В словах Мишина я как бы услышала именно этот очень глубокий подтекст.
— Это вообще очень непростая тема — спортивные дети и их родители, реализующие собственные амбиции через своего ребёнка.
— Тоже часто думаю об этом. Особенно когда совсем малышей спрашивают, кем они хотят стать, а они, накрученные собственными родителями, отвечают: «Олимпийским чемпионом». Так и хочется спросить: «Что ты знаешь об этом? Ты видел хоть одно выступление олимпийского чемпиона, знаешь, на что приходится идти ради этого?» А главное, что стать олимпийским чемпионом и стать счастливым — это совершенно разные вещи. Даже если выиграл, в момент победы редко кто реально испытывает ощущение счастья. Скорее опустошение и растерянность: «А что теперь?»
Почему-то сейчас, когда я сама стала мамой, часто вспоминаю, как вы рассказывали, что дали младшей дочке возможность самой решить, что она хочет, и она бросила гимназию — ушла в художественную школу, о которой мечтала много лет, и полностью себя реализовала в этой области. Хотя, наверное, в тот момент вы тоже должны были в своём ребёнке разочароваться.
— Если честно, разочарование поначалу было сильным.

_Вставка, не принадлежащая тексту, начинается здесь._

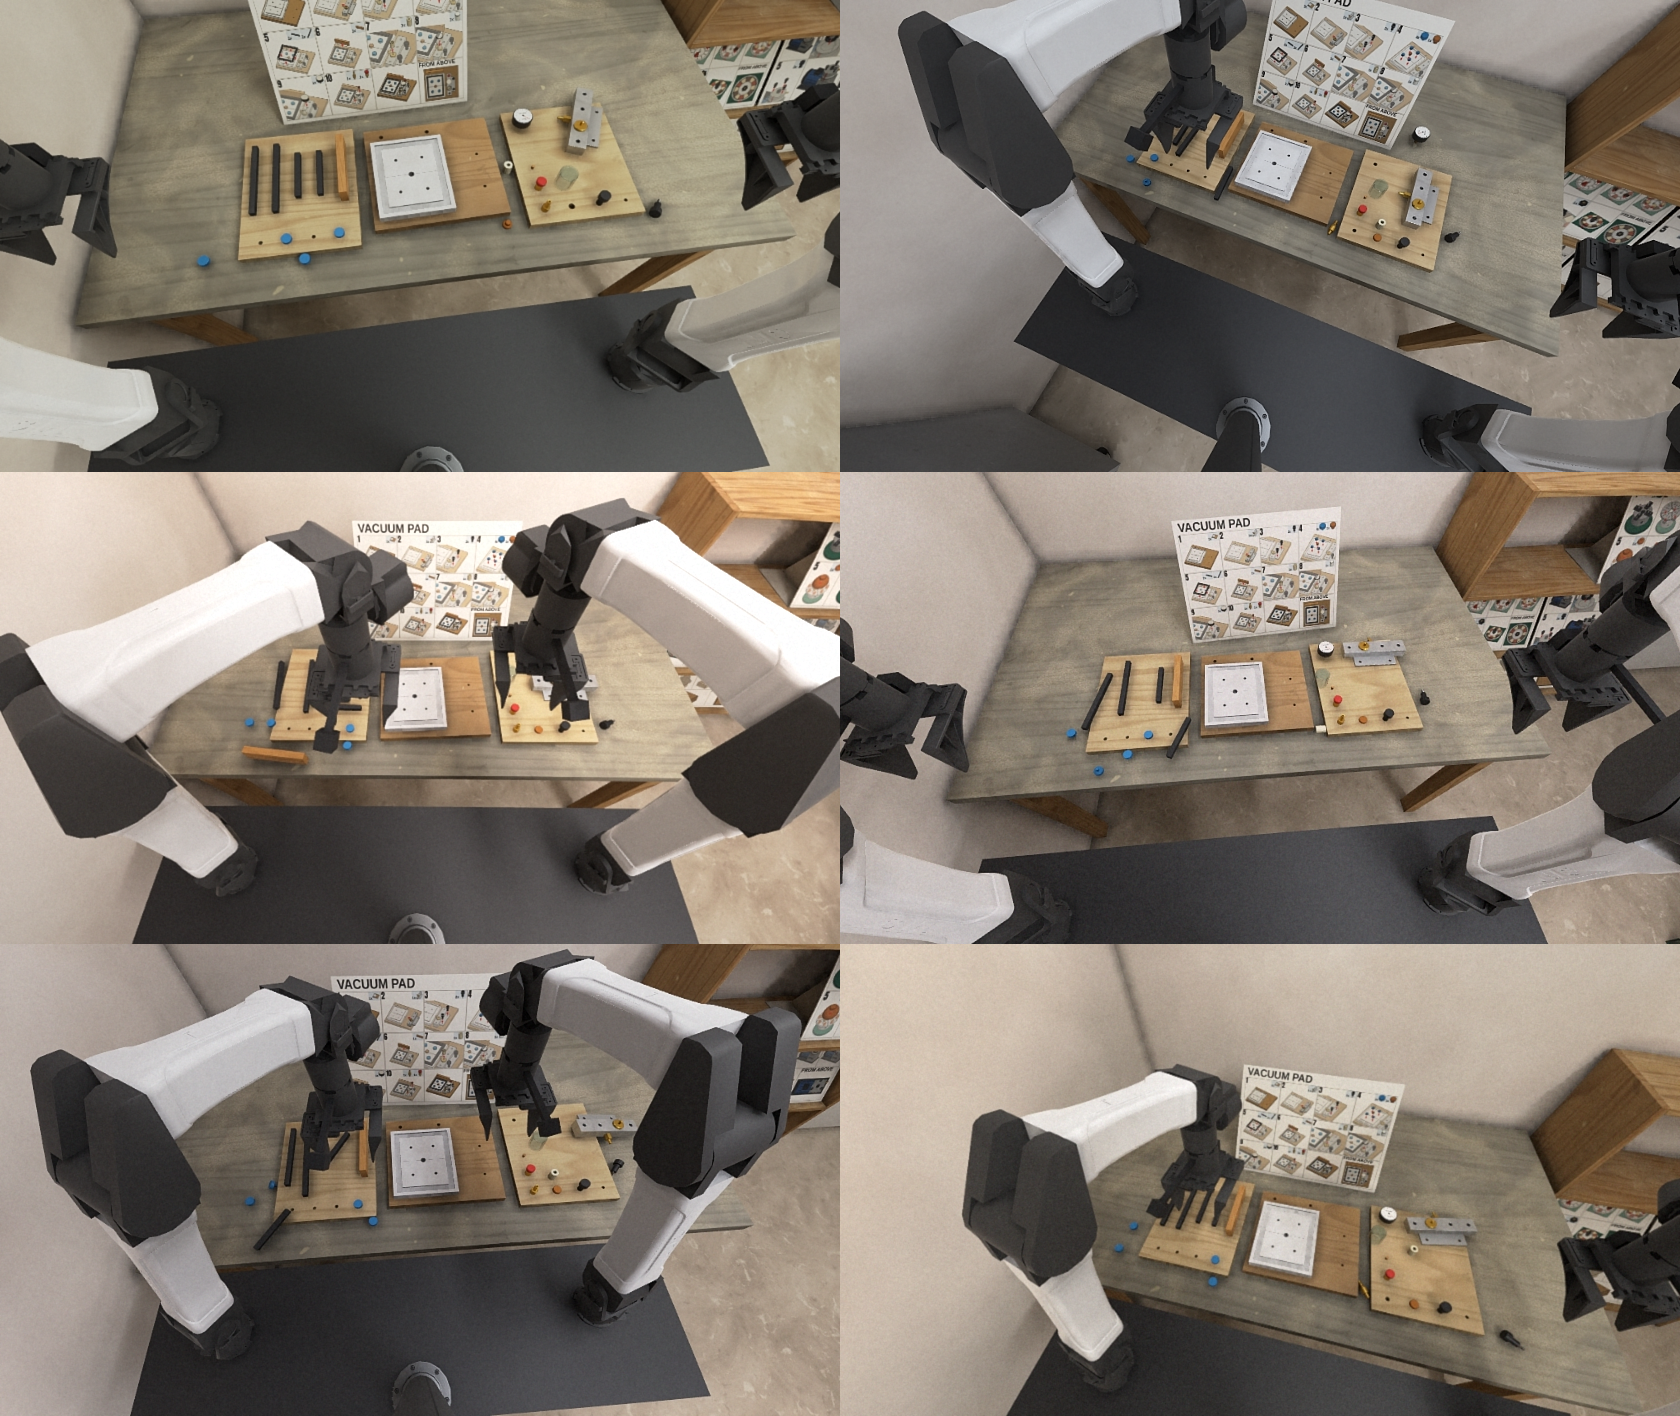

— Но вы же тем не менее дали ей этот шанс? Так и в нашем случае. Привлекать детей к спектаклям только потому, что этим занимаемся мы сами, точно не станем. Хотя Мир очень любит выходить на сцену, когда кулисы уже закрыты. Танцует, делает какие-то трюки. И если когда-нибудь он захочет сделать сцену своей профессией — почему нет?